Desert Creatures takes a unique view of ecological horror. Unlike many other books in this genre, it doesn’t look at the direct results of climate crisis like global warming, pandemics or rising sea levels. Instead, Chronister uses surrealist elements to illustrate humanity’s response to a hostile planet.
I loved Chronister’s decision to make Las Vegas a center of salvation in the desert wasteland. Although it holds religious relics and is home to living saints, Vegas is more focused on squeezing what it can from desperate pilgrims while shutting down any so-called heretics the Church deems a threat.
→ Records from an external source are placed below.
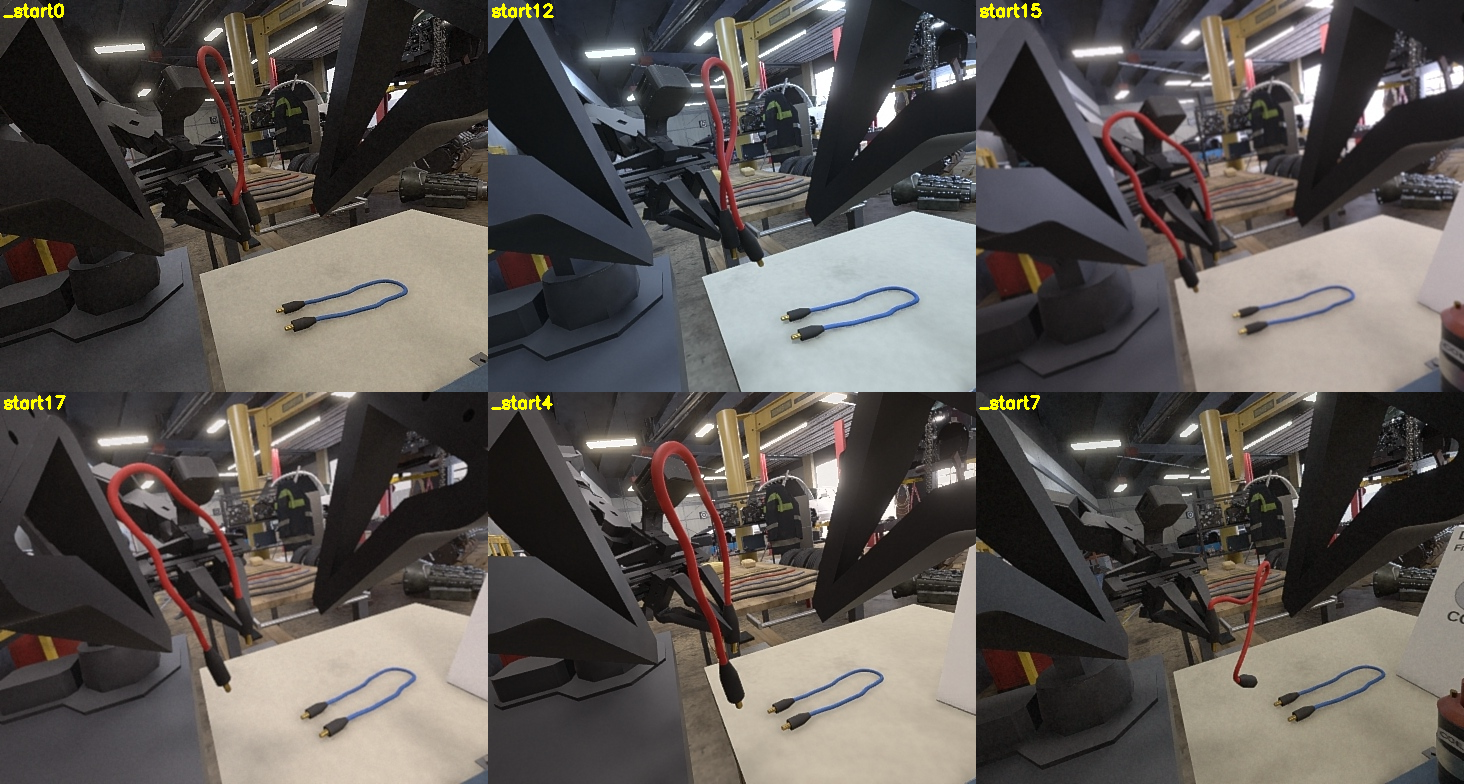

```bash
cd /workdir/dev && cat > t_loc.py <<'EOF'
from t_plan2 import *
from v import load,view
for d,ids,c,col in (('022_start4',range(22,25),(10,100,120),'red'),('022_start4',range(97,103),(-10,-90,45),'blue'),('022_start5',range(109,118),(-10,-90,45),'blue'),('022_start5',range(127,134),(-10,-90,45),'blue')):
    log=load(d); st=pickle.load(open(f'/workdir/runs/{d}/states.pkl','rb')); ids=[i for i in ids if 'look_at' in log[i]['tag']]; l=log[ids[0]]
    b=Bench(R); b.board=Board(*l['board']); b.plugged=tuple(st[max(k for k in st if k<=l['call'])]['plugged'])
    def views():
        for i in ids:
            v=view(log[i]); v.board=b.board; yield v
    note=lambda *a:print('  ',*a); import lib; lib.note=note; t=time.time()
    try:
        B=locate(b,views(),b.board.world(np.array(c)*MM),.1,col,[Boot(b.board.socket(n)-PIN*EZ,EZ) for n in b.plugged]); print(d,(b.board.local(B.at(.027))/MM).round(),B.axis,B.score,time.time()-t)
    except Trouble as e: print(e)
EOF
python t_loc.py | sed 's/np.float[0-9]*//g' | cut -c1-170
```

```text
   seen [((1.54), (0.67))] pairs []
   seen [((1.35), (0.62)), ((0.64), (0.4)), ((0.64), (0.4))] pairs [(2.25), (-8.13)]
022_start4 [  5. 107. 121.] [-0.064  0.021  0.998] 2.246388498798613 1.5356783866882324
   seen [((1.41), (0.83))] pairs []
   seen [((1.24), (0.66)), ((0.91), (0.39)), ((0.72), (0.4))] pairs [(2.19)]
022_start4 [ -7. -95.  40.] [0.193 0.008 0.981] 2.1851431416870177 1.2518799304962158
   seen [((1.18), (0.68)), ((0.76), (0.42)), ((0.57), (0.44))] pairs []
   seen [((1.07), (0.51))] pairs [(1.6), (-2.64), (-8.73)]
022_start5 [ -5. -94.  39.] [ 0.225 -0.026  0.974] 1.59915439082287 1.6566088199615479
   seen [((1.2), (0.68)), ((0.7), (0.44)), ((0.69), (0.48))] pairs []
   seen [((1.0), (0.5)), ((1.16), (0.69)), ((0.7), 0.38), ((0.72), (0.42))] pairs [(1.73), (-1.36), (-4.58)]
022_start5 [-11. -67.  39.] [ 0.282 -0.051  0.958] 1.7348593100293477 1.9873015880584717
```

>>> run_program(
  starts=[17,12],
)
Chronister uses Desert Creatures to explore hypocrisy, corruption and religious control and critique the American fusion of Christianity and right-wing capitalism.
If you’re looking for a post-apocalyptic, dystopian western, Desert Creatures is a perfect read. Check it out if you’re a fan of Annihilation or even The Last of Us, and keep an eye out for more from Kay Chronister!
Desert Creatures is out now and available for purchase from your local independent bookstore or Bookshop.org.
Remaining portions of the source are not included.